Searching for the First Black Holes — Farther and Fainter —

Directly observing the “seed” black holes in the early universe is extraordinarily challenging, given their faintness and extreme distance. Instead, astronomers aim to identify black holes as close as possible in time and mass to these seeds, in order to constrain their formation scenarios.

Since my graduate-student years, I have been involved in searches for distant black holes using the Subaru Telescope in Hawaii. By utilizing its 8.2-meter primary mirror for large-scale survey observations, our project has discovered around 200 distant black holes (Ref. 1). These data were obtained through an international collaboration involving Japan, Taiwan, and Princeton University as part of Subaru’s strategic survey programs.

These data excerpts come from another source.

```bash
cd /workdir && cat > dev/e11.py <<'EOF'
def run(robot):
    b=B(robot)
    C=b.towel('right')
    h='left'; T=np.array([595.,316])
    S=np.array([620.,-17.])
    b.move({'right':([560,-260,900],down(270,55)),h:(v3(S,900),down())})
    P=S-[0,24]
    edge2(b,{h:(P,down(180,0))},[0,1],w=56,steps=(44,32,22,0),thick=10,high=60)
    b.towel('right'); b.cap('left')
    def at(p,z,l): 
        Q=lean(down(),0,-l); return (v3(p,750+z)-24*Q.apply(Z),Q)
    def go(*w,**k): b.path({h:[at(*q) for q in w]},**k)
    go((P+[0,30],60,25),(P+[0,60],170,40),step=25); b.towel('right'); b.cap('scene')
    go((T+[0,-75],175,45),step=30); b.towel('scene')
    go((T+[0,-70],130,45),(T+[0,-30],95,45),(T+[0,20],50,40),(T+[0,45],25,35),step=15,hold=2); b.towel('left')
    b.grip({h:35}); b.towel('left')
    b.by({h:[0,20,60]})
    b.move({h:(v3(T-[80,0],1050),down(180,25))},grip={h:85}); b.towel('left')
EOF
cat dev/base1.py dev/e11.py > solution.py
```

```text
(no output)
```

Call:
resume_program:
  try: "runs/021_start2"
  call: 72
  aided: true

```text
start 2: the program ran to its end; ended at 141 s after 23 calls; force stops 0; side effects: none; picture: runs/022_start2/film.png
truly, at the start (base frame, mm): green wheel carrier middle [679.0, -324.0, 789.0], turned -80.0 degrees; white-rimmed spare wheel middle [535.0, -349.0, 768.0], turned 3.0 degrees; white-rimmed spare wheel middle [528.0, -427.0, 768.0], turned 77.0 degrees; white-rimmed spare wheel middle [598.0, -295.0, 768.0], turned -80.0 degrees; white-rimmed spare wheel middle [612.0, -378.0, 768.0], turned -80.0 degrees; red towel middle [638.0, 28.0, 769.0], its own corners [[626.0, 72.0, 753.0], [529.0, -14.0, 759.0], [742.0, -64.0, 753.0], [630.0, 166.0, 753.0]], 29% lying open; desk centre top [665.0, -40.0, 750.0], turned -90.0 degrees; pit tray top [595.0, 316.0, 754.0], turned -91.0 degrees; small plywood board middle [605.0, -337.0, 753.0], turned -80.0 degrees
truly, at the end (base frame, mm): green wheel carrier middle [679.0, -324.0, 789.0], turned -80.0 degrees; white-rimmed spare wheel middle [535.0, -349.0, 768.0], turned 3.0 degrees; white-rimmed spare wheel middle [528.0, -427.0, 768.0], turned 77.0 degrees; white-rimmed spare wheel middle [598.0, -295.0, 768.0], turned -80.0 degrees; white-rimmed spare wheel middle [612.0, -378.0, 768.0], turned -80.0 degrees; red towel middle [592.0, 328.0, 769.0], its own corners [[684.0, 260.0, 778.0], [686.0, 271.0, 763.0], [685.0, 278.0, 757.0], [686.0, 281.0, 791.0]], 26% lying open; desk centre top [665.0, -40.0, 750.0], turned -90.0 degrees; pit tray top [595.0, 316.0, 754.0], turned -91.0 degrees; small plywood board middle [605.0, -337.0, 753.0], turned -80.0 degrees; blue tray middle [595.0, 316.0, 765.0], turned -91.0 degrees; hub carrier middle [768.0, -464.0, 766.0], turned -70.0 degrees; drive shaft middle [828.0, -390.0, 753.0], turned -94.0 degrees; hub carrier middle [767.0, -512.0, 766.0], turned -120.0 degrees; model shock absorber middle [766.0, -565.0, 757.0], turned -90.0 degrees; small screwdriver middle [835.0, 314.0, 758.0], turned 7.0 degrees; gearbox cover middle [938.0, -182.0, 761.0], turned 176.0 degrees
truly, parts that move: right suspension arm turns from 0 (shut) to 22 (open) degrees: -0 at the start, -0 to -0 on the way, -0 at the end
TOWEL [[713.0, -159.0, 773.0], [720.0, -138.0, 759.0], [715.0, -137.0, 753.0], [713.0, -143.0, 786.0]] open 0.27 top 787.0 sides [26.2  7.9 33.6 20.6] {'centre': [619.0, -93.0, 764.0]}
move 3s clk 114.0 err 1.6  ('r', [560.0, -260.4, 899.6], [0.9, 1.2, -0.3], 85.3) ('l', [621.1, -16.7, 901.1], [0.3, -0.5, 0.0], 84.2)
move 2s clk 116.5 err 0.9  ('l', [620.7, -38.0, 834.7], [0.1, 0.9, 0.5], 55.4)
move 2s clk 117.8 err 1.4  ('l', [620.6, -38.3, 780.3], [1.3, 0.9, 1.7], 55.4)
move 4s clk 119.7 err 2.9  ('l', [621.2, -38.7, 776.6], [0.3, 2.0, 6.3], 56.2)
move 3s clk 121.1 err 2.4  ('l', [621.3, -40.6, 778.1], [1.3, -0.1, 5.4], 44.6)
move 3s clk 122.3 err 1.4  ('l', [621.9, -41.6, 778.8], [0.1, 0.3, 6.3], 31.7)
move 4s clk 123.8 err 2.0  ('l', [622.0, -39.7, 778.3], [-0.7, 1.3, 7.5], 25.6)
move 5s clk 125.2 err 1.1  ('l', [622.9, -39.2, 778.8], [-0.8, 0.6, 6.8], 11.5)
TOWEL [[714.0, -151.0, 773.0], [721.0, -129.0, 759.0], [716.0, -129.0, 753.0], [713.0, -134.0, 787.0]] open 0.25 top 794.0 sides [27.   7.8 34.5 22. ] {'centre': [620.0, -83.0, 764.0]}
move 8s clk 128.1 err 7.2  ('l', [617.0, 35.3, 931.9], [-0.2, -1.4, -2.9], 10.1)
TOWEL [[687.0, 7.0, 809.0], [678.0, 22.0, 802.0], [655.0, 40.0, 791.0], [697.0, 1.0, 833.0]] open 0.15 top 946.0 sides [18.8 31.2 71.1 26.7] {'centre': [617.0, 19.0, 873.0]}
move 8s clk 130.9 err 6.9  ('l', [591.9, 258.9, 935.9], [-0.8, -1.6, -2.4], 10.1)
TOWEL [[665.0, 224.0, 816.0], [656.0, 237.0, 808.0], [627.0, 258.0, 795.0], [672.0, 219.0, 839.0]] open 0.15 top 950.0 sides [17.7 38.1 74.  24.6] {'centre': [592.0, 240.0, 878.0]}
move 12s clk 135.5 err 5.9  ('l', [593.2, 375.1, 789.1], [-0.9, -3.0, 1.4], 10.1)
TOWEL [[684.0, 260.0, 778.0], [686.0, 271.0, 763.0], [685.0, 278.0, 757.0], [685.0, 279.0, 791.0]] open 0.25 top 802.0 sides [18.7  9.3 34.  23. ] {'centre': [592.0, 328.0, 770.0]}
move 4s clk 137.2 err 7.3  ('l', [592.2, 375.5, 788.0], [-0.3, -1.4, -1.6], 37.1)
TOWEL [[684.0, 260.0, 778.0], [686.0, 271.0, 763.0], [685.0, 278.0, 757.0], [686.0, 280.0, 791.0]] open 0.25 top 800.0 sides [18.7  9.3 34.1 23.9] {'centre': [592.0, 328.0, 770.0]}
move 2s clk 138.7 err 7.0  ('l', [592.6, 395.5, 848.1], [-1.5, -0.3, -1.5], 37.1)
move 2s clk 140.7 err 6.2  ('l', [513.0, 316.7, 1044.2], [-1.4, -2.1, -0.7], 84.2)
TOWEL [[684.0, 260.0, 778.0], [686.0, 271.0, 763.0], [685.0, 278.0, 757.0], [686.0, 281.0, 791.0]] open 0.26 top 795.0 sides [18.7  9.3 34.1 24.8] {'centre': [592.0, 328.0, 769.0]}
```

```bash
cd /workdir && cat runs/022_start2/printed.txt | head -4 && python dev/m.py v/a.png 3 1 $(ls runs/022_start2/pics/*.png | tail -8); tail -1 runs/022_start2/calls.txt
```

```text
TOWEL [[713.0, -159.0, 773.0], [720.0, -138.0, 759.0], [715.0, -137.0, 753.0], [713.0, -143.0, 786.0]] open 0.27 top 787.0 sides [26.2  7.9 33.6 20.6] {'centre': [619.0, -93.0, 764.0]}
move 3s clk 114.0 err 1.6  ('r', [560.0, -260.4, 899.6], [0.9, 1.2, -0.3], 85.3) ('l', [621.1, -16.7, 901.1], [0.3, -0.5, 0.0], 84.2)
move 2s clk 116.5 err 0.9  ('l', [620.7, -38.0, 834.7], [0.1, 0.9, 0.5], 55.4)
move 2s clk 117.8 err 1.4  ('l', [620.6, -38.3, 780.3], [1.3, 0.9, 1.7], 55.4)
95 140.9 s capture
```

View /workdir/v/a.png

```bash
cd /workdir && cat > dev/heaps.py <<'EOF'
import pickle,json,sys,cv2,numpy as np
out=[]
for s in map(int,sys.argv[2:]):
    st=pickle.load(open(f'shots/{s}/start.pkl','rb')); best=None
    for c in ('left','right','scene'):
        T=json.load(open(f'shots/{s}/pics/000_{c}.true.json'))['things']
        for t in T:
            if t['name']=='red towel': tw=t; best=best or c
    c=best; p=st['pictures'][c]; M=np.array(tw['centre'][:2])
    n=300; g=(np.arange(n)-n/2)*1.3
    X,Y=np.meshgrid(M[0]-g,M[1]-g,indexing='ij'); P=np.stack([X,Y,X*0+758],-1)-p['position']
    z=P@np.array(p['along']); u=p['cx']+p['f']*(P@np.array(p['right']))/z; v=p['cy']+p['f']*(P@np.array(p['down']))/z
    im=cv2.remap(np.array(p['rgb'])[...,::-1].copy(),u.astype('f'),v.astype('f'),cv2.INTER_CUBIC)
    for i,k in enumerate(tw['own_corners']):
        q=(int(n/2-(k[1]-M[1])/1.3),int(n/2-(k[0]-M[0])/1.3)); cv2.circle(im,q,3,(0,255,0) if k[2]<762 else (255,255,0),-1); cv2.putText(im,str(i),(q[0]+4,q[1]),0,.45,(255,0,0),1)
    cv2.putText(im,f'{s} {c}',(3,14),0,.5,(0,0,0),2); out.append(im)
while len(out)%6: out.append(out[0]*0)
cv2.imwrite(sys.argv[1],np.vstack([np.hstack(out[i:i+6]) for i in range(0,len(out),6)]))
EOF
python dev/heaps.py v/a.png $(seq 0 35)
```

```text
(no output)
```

The launch of the James Webb Space Telescope (JWST) at the end of 2021 marked a true game changer in this field. JWST’s unprecedented sensitivity allows us to detect objects more than one hundred times fainter than those accessible to ground-based telescopes, opening the door to the discovery of younger and smaller black holes. Using early JWST data, I was among the first to identify distant black holes in the early universe (Ref. 2).

Moreover, the JWST’s space-based observations, which are free from atmospheric turbulence of the Earth, have enabled us to directly detect the host galaxies of supermassive black holes. These observations are expected to greatly advance our understanding of another long-standing question in astronomy: did black holes grow first, or did galaxies form first? This cosmic-scale “chicken-and-egg” problem lies at the heart of the co-evolution of galaxies and their central black holes in the distant universe (Ref. 3, Ref. 4).

Astronomy is now entering a golden era of large survey projects. Over the next decade or two, JWST and the Subaru Telescope will be joined by new large projects such as the European Euclid space satellite, the Vera C. Rubin Observatory, and the Roman Space Telescope, which will provide powerful new tools to address the origin of supermassive black holes. In addition, a new infrared space telescope mission, GREX-PLUS, is currently being developed, where Waseda University playing a central role (Ref. 5).

The astronomers’ journey to uncover our cosmic origins has only just begun.